A deal was reached after years of debate: multinational companies will have to pay a global minimum tax of 15%. This decision was taken by the finance ministers of the G7, the seven world powers, in June 2021 and confirmed at the G20 in July. The deal seeks to lay down common minimum rules between states to prevent tax dumping between countries and regulate larger corporations. Companies with profit margins exceeding 10% will be taxed in each of the countries where they operate, not just where they are based. “A historic step towards greater equity and social justice for citizens”, commented Italian Prime Minister Mario Draghi.
The deal
The G7 press release also mentions that “We will provide for appropriate coordination between the application of the new international tax rules and the removal of all Digital Services Taxes, and other relevant similar measures, on all companies”. The EU Tax Observatory estimates that by adopting a 15% minimum tax, Italy could collect €2.7 billion in revenue from its multinationals, while the EU would get €48.3 billion overall.
A minimum tax aims at levelling out the tax contribution required in each country, thus overcoming the tax gap between different countries (i.e. what has attracted multinationals to establish their headquarters in some countries rather than in others).
Setting the percentage to 15% was the result of a long negotiation within the OECD.
The Irish, for example, have so far applied a rate of 15%. The United States under the leadership of President Joe Biden proposed rates of 21 or 25%, also with the aim of financing the ambitious USD 2 trillion US recovery plan. The measure comes in the context of great economic uncertainty in the wake of COVID-19, and the relative need for nations to recover.

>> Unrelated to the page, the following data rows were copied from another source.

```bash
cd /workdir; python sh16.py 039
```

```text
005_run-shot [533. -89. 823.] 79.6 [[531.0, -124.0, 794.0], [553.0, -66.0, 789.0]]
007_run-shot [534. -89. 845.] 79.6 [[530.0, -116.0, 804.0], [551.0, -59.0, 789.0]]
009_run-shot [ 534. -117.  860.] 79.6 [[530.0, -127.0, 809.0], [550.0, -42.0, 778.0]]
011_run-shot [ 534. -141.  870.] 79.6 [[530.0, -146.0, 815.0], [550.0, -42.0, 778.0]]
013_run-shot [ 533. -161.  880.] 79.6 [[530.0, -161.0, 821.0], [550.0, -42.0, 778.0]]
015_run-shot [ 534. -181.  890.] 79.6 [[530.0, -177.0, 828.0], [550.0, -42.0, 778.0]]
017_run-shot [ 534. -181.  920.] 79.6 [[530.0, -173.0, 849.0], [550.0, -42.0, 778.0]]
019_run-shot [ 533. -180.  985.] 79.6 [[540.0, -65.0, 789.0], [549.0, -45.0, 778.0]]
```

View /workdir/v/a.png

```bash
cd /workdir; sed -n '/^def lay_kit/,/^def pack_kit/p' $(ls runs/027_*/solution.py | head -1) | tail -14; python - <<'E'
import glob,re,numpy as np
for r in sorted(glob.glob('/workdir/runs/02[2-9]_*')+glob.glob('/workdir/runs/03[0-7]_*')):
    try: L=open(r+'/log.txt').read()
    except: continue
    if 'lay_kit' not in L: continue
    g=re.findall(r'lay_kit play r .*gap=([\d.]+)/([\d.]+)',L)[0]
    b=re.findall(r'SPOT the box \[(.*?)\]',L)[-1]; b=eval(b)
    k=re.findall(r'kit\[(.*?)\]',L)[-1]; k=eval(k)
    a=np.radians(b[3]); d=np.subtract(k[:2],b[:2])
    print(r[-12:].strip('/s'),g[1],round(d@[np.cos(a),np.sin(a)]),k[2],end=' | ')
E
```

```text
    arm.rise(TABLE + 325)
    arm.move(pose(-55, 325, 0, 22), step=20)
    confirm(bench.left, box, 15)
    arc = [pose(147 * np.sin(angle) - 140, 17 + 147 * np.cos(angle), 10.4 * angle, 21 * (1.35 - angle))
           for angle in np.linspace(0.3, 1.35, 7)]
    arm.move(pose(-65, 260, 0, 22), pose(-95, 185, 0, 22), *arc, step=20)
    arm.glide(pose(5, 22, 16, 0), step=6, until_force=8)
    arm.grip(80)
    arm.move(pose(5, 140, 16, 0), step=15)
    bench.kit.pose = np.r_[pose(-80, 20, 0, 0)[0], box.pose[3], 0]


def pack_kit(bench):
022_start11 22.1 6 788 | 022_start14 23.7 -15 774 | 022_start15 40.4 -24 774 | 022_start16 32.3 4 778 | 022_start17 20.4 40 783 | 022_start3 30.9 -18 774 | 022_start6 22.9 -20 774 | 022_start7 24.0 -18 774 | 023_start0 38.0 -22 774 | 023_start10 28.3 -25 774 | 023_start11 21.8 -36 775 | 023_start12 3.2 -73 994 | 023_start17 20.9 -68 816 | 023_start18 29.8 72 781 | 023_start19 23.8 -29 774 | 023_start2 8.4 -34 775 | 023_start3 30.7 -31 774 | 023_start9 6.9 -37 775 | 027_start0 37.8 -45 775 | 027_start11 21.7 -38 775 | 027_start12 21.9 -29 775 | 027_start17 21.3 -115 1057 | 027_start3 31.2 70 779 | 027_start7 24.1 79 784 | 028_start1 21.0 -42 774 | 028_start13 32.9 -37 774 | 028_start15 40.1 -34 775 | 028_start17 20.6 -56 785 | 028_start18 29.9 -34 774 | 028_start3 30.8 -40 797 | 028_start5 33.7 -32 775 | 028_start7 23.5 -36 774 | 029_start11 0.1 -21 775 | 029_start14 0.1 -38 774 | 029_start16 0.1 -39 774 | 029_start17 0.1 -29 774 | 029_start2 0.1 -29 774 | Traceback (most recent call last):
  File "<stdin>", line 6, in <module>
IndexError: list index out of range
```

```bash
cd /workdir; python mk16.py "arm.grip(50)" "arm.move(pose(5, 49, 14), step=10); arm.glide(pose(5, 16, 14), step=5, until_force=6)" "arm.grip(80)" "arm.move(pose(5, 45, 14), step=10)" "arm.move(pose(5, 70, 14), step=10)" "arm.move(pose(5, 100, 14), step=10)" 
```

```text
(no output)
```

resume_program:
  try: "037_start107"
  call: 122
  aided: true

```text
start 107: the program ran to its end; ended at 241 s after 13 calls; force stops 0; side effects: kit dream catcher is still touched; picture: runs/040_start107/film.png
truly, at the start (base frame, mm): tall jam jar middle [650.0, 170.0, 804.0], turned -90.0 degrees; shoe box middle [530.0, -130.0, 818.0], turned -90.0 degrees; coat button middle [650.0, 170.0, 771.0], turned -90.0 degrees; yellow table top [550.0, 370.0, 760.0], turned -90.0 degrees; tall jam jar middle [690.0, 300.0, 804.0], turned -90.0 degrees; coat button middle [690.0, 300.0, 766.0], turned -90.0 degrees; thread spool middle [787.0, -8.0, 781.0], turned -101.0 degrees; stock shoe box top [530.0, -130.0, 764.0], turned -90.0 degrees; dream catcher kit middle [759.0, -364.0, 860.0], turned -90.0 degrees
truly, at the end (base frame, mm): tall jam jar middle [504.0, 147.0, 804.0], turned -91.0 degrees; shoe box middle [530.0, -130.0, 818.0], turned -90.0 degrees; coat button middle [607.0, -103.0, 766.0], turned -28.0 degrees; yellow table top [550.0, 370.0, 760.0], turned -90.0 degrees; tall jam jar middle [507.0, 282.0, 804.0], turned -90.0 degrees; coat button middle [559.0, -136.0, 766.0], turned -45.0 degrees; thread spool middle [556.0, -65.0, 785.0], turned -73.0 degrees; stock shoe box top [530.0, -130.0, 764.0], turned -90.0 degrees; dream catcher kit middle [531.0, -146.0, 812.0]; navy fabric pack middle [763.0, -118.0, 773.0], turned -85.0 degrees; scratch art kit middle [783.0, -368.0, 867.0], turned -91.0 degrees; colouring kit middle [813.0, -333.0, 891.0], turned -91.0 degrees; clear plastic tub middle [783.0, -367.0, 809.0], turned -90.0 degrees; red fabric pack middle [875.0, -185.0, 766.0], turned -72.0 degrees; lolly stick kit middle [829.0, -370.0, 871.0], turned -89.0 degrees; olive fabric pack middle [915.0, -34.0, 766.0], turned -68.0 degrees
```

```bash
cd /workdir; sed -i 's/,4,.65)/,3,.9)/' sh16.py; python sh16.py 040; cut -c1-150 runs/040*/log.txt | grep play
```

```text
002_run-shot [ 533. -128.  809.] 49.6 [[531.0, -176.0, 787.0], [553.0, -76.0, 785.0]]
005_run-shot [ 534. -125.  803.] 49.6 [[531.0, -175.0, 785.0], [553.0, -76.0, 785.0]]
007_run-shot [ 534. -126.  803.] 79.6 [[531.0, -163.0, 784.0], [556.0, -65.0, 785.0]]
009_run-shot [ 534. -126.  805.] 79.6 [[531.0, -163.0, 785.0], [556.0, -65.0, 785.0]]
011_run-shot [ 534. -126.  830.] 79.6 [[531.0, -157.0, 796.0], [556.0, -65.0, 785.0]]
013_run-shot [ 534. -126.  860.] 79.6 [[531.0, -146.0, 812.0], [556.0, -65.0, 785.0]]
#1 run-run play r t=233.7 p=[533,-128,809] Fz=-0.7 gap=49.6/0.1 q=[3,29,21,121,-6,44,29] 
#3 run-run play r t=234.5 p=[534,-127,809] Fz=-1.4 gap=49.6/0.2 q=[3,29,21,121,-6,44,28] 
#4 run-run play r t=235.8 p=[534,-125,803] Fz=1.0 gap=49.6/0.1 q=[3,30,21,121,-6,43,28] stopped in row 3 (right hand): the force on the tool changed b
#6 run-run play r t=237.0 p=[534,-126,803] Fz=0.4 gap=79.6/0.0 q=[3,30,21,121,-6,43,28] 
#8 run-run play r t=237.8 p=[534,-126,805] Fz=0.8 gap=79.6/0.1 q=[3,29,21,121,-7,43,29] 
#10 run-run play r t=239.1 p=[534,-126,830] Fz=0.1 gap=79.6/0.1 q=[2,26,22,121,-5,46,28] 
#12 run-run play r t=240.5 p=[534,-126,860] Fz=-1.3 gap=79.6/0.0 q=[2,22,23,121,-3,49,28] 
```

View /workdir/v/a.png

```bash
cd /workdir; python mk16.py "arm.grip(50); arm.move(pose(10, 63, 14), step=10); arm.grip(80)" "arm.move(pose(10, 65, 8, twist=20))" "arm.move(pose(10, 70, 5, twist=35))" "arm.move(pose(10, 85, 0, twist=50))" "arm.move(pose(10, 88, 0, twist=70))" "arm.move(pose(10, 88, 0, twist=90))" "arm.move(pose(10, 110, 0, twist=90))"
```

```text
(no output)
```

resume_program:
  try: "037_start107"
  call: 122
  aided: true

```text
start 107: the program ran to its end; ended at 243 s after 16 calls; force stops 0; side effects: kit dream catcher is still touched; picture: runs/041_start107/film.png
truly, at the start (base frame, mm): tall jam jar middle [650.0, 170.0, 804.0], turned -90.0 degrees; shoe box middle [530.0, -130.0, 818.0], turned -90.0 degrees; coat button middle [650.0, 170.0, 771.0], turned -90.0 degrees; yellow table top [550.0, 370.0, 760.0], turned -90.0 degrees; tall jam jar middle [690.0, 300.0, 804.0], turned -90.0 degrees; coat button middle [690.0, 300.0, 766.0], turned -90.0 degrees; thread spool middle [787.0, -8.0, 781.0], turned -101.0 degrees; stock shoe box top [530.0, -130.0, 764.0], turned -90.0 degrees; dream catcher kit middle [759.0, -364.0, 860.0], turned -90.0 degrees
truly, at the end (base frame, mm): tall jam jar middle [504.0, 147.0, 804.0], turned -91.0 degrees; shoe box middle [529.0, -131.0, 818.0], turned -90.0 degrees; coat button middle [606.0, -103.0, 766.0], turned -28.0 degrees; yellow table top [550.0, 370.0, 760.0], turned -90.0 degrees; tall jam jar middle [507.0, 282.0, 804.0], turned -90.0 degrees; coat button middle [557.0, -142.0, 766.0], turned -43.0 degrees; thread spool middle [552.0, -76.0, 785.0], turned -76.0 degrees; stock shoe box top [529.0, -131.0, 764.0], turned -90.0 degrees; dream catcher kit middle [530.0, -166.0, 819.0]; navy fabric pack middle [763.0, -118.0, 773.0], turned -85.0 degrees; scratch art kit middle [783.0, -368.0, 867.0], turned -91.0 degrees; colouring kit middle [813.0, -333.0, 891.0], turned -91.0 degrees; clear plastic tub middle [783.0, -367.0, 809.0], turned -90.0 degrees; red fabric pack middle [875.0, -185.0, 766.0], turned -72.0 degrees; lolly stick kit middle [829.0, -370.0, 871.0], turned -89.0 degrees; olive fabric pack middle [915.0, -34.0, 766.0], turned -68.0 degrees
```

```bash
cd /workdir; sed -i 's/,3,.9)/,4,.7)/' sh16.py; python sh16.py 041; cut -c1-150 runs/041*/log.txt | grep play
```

“Competitiveness is about more than how U.S.-headquartered companies fare against other companies in global merger and acquisition bids. It is about making sure that governments have stable tax systems that raise sufficient revenue to invest in essential public goods”, said US Treasury Secretary Janet Yellen, a fervent supporter of the measure.
The divisions
However, not everyone agrees on the appropriateness of 15% as a percentage to be taken from companies. Oxfam International’s executive director Gabriela Bucher, for one, says that “with this tax reform, the G7 and EU will pocket more than two-thirds of new cash that a global minimum corporate tax rate of 15 percent will yield”, while the “world’s poorest countries will recover less than 3 percent ―despite being home to over a third of the world’s population”.
Numerous experts, including the UN High Level Panel on International Financial Accountability, Transparency and Integrity (FACTI) and the Independent Commission for the Reform of International Corporate Taxation (ICRICT), are calling for the minimum percentage of global taxation to be raised to benefit the world’s poorest countries. According to this view, a tax of at least 25% would be appropriate. A few countries, including France and Germany, also share this view. Others, however, including the UK, were strongly opposed.
London, for example, secured an exemption for the City and its banks from the new tax regime. Meanwhile, seven nations around the world (including Hungary, Estonia and Ireland) are still opting out. “Each country can, of course, decide whether or not to agree, but the fact that countries accounting for over 90% of the world’s GDP have come to an agreement puts some pressure on all the others to join the effort”, commented Italian Economy Minister Daniele Franco.
Another major factor is that eight of the world’s top ten most highly capitalised multinationals are American, which means that the biggest weight in the balance is predominantly attributed to the United States. And in fact, it is indeed the US that has asked for the minimum tax to replace the web taxes that various countries, including Italy, have adopted. France has already declared that it will “remove its national tax on digital services as soon as the agreement is implemented at OECD level and becomes effective”. Italy, for the time being, has only raised €233 million from its web tax, significantly less than the €700 million initially planned.
The minimum tax agreement is expected to enter into force by 2023: This will not be an immediate route. The next step will now be the October G20 finance meeting in Washington, where the final parameters of the new fiscal architecture are set to be defined. However, while critics of the measure claim that the step taken, although too timid, is at least a first step, others, such as the pharmaceutical companies producing COVID vaccines, have already asked to be exempted from the tax. The match is therefore far from over.